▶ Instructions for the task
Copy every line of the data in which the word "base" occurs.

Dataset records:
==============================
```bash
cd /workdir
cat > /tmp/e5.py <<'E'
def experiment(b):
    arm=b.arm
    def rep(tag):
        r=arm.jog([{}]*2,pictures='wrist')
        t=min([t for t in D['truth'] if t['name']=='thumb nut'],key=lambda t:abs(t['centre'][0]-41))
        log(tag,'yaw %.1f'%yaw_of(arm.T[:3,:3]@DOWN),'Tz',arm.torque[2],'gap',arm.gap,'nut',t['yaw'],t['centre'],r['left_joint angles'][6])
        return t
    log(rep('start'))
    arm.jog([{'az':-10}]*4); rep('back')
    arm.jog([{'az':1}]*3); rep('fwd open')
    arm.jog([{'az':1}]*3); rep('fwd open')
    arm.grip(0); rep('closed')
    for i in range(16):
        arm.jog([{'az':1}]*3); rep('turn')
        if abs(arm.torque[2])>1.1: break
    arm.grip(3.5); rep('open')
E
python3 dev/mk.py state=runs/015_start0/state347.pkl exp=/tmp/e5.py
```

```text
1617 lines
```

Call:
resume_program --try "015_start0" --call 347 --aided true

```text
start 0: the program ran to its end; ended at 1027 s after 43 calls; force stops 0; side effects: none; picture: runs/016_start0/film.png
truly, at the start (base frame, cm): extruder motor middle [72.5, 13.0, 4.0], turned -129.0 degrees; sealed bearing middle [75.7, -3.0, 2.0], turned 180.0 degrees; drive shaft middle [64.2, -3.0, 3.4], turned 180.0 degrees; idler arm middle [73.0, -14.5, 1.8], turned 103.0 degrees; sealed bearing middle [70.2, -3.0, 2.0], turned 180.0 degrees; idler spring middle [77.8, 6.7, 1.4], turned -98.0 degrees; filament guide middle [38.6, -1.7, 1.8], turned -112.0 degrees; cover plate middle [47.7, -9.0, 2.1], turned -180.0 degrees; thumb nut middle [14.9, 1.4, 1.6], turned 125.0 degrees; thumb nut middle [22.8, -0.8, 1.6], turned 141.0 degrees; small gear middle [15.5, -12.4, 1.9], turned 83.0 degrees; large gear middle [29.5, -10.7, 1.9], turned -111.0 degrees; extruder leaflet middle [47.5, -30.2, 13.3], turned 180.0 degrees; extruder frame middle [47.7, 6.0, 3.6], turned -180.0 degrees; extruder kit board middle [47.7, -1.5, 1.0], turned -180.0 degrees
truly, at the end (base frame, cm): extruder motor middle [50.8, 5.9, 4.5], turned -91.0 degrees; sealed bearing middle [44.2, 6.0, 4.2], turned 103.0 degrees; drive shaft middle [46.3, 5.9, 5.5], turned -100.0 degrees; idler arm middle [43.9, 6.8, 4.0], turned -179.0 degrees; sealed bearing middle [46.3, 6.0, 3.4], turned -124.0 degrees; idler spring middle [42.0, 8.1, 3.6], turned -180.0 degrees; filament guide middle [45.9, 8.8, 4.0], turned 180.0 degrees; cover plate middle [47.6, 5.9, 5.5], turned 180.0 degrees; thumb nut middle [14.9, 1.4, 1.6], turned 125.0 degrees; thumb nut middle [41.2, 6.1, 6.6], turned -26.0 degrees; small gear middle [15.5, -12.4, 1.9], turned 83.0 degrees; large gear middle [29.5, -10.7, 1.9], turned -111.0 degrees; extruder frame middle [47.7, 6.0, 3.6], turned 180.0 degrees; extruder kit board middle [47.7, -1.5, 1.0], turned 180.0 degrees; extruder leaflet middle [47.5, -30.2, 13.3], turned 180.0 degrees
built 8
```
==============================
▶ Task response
truly, at the start (base frame, cm): extruder motor middle [72.5, 13.0, 4.0], turned -129.0 degrees; sealed bearing middle [75.7, -3.0, 2.0], turned 180.0 degrees; drive shaft middle [64.2, -3.0, 3.4], turned 180.0 degrees; idler arm middle [73.0, -14.5, 1.8], turned 103.0 degrees; sealed bearing middle [70.2, -3.0, 2.0], turned 180.0 degrees; idler spring middle [77.8, 6.7, 1.4], turned -98.0 degrees; filament guide middle [38.6, -1.7, 1.8], turned -112.0 degrees; cover plate middle [47.7, -9.0, 2.1], turned -180.0 degrees; thumb nut middle [14.9, 1.4, 1.6], turned 125.0 degrees; thumb nut middle [22.8, -0.8, 1.6], turned 141.0 degrees; small gear middle [15.5, -12.4, 1.9], turned 83.0 degrees; large gear middle [29.5, -10.7, 1.9], turned -111.0 degrees; extruder leaflet middle [47.5, -30.2, 13.3], turned 180.0 degrees; extruder frame middle [47.7, 6.0, 3.6], turned -180.0 degrees; extruder kit board middle [47.7, -1.5, 1.0], turned -180.0 degrees
truly, at the end (base frame, cm): extruder motor middle [50.8, 5.9, 4.5], turned -91.0 degrees; sealed bearing middle [44.2, 6.0, 4.2], turned 103.0 degrees; drive shaft middle [46.3, 5.9, 5.5], turned -100.0 degrees; idler arm middle [43.9, 6.8, 4.0], turned -179.0 degrees; sealed bearing middle [46.3, 6.0, 3.4], turned -124.0 degrees; idler spring middle [42.0, 8.1, 3.6], turned -180.0 degrees; filament guide middle [45.9, 8.8, 4.0], turned 180.0 degrees; cover plate middle [47.6, 5.9, 5.5], turned 180.0 degrees; thumb nut middle [14.9, 1.4, 1.6], turned 125.0 degrees; thumb nut middle [41.2, 6.1, 6.6], turned -26.0 degrees; small gear middle [15.5, -12.4, 1.9], turned 83.0 degrees; large gear middle [29.5, -10.7, 1.9], turned -111.0 degrees; extruder frame middle [47.7, 6.0, 3.6], turned 180.0 degrees; extruder kit board middle [47.7, -1.5, 1.0], turned 180.0 degrees; extruder leaflet middle [47.5, -30.2, 13.3], turned 180.0 degrees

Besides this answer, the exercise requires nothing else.